A vedere le sue partite fin qui, tolto l’errore col Frosinone, Buffon ha parato più o meno tutto quello che poteva parare. Gli si può imputare una qualche imprecisione nelle respinte e, generalmente, il fatto che non provi quasi mai la presa è il segno di una volontà di non rischiare nulla, anche se a volte finisce per restituire il possesso agli avversari. Forse esce dai pali meno di quello che potrebbe e, certamente, l’età influisce sulla sua capacità di coprire tutta l’area di rigore. Insomma, dei limiti ci sono, dei limiti che è difficile accettare per un atleta che ha definito il ruolo, ma Buffon sta anche regalando momenti vintage.
Contro il Cittadella ha tolto dall’angolino un colpo di testa con una parata delle sue; pochi minuti dopo ha parato un rigore ad Antonucci. Se spesso dagli undici metri le colpe dell’errore possono ricadere su chi tira, Buffon era stato "un gatto", come si dice dei portieri giovani e scattanti, non di quelli anziani ed esperti. La sua statistica sui rigori è interessante, anche perché - quando era il miglior portiere al mondo - era l’unico appunto che gli facevano.

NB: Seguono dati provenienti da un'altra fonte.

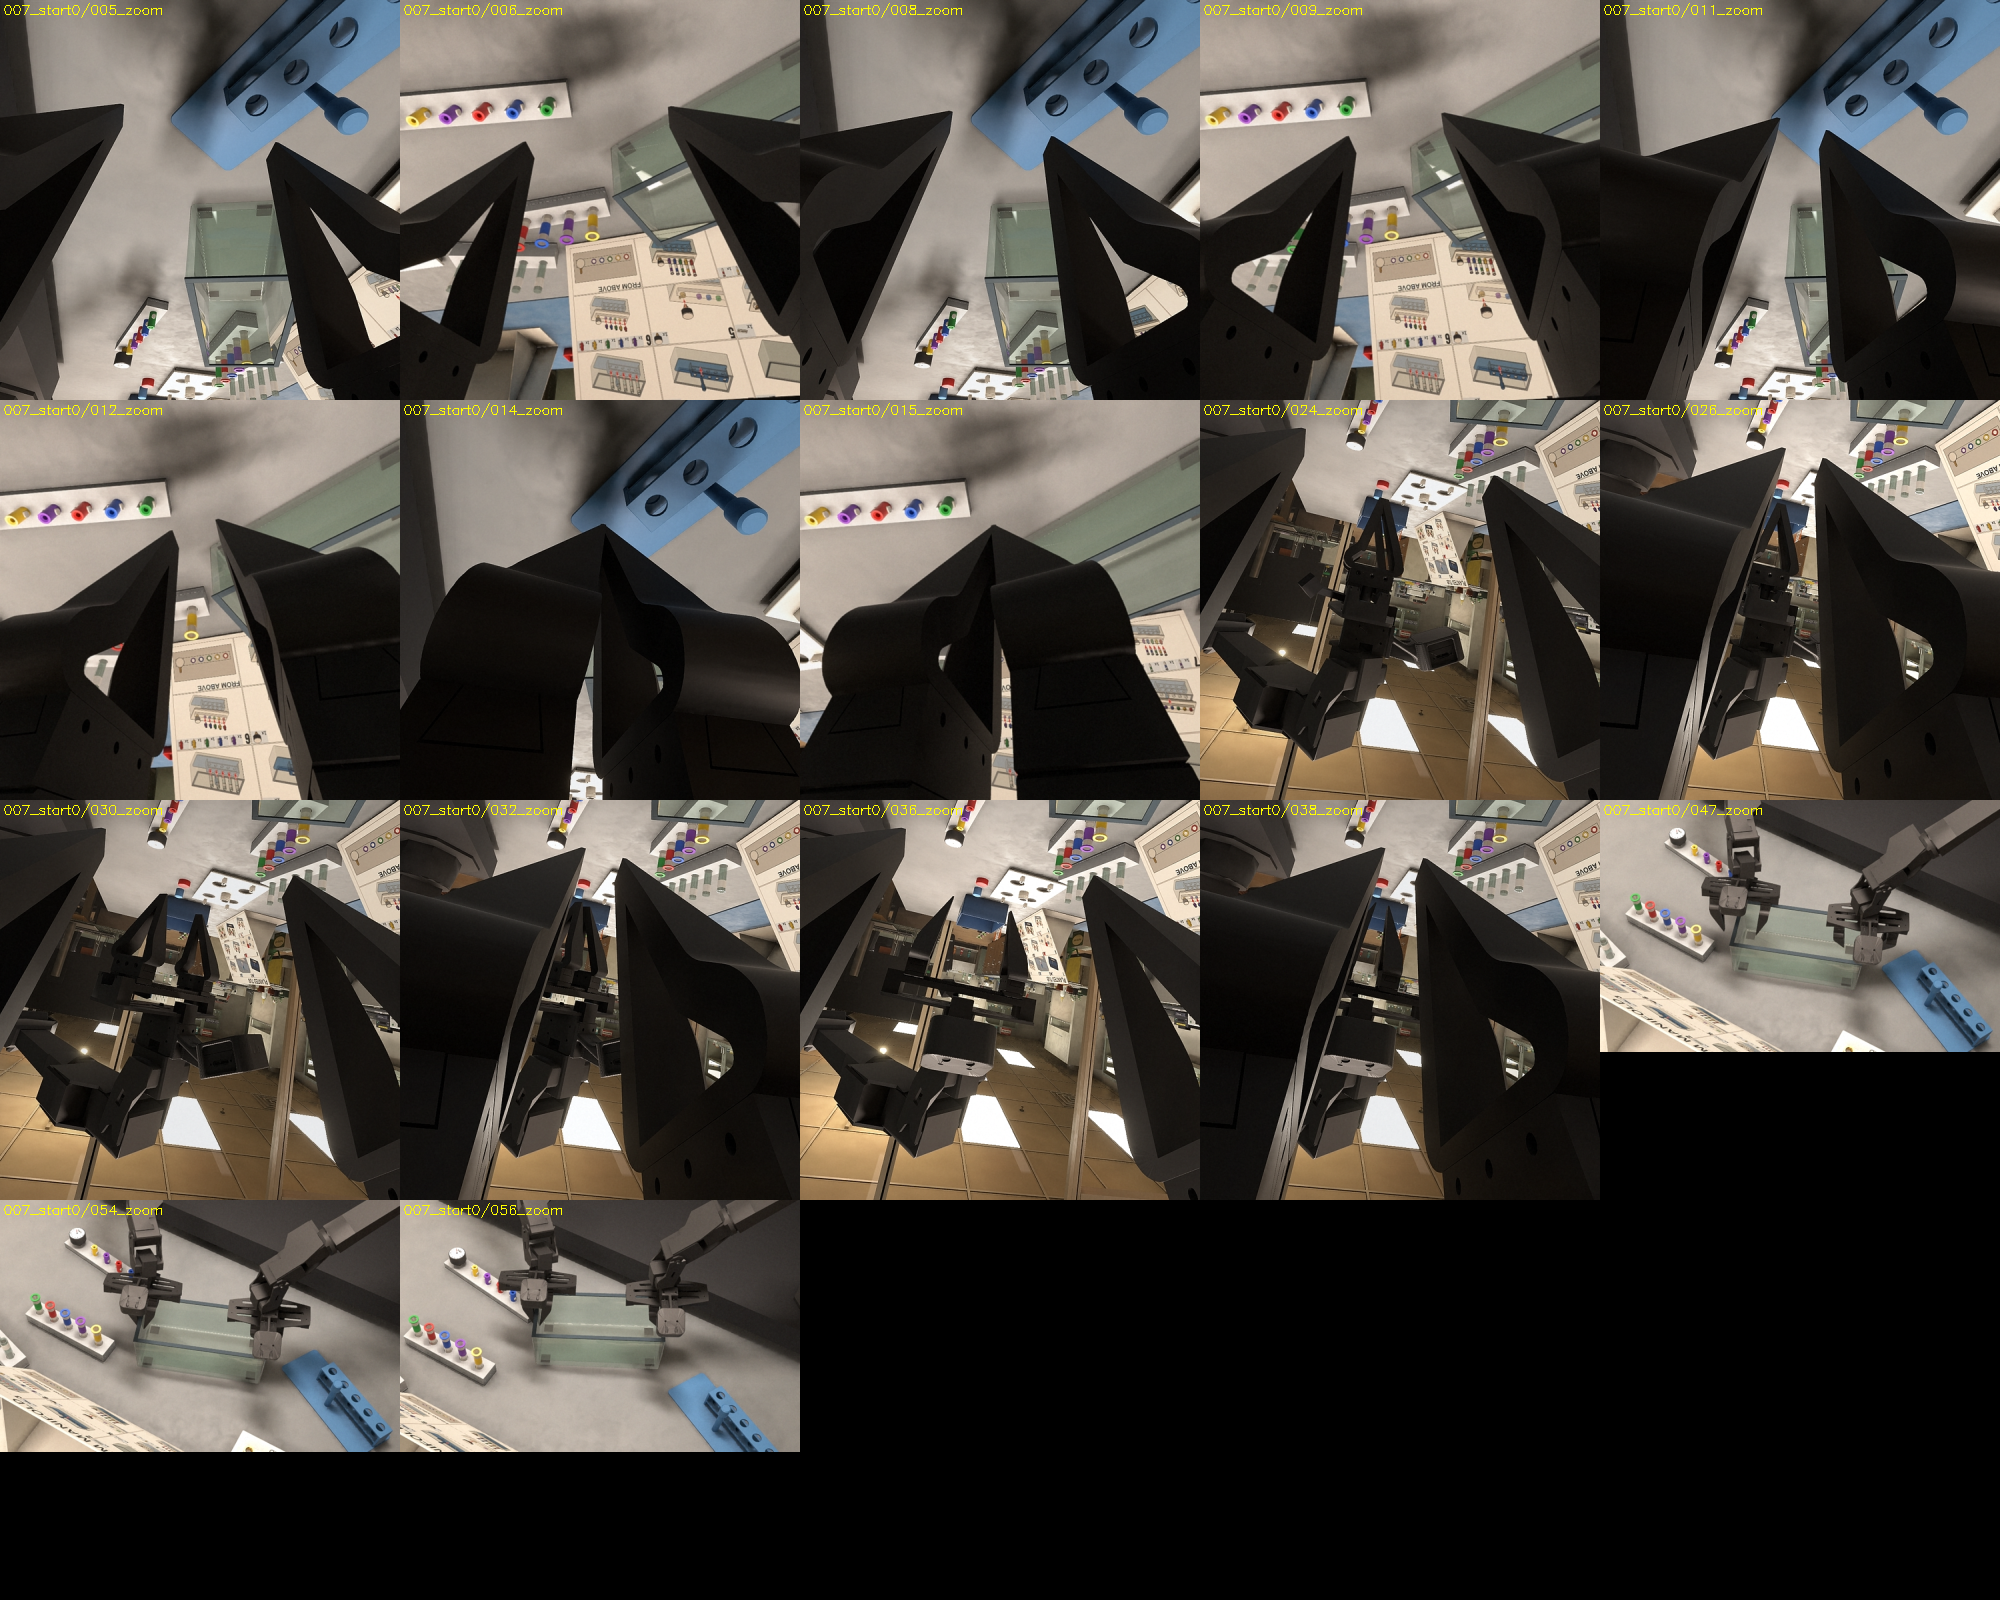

In questa stagione ne ha parati 3 su 6, con il caso particolare della partita di Cremona: prima ha parato il rigore di Di Carmine, poi sulla ripetizione l’attaccante ha calciato fuori, e non si può pensare che il fatto di trovarsi davanti Buffon non abbia influito.
La sua presenza in campo in Serie B rimane comunque una di quelle cose a cui è difficile abituarsi: finora ha preso gol da giocatori che potrebbero essere - anagraficamente - suoi figli, diviso il campo con figli dei compagni, subito per la prima volta in carriera 4 gol in un tempo. Era mai stato quattordicesimo in classifica? Non credo. Nulla di tutto ciò comunque sembra preoccuparlo. Certo, forse ipotizzava di fare un anno di B e poi salire per un - ultimo? - glorioso giro in Serie A, ma a questo punto sembra difficile. Come sarà il finale di Buffon? Impossibile dirlo: pochi giorni fa ha detto di sentirsi più forte rispetto a 12 anni fa «o, perlomeno, incido di più che non vuol dire essere più forte o meno forte»; quando gli chiedono del Mondiale in Qatar gli si illuminano gli occhi, sarebbe il sesto record assoluto, quello che ha mancato 4 anni fa. Certo l’Italia deve prima qualificarsi e portarlo sarebbe una specie di omaggio in vita. Tuttavia, che ci riesca o meno, Buffon è ancora, come un tempo, il più consapevole del proprio valore. Se a 43 anni continua a giocare è perché può farlo; se potrà farlo anche a 44 anni, sarà lui a farcelo sapere.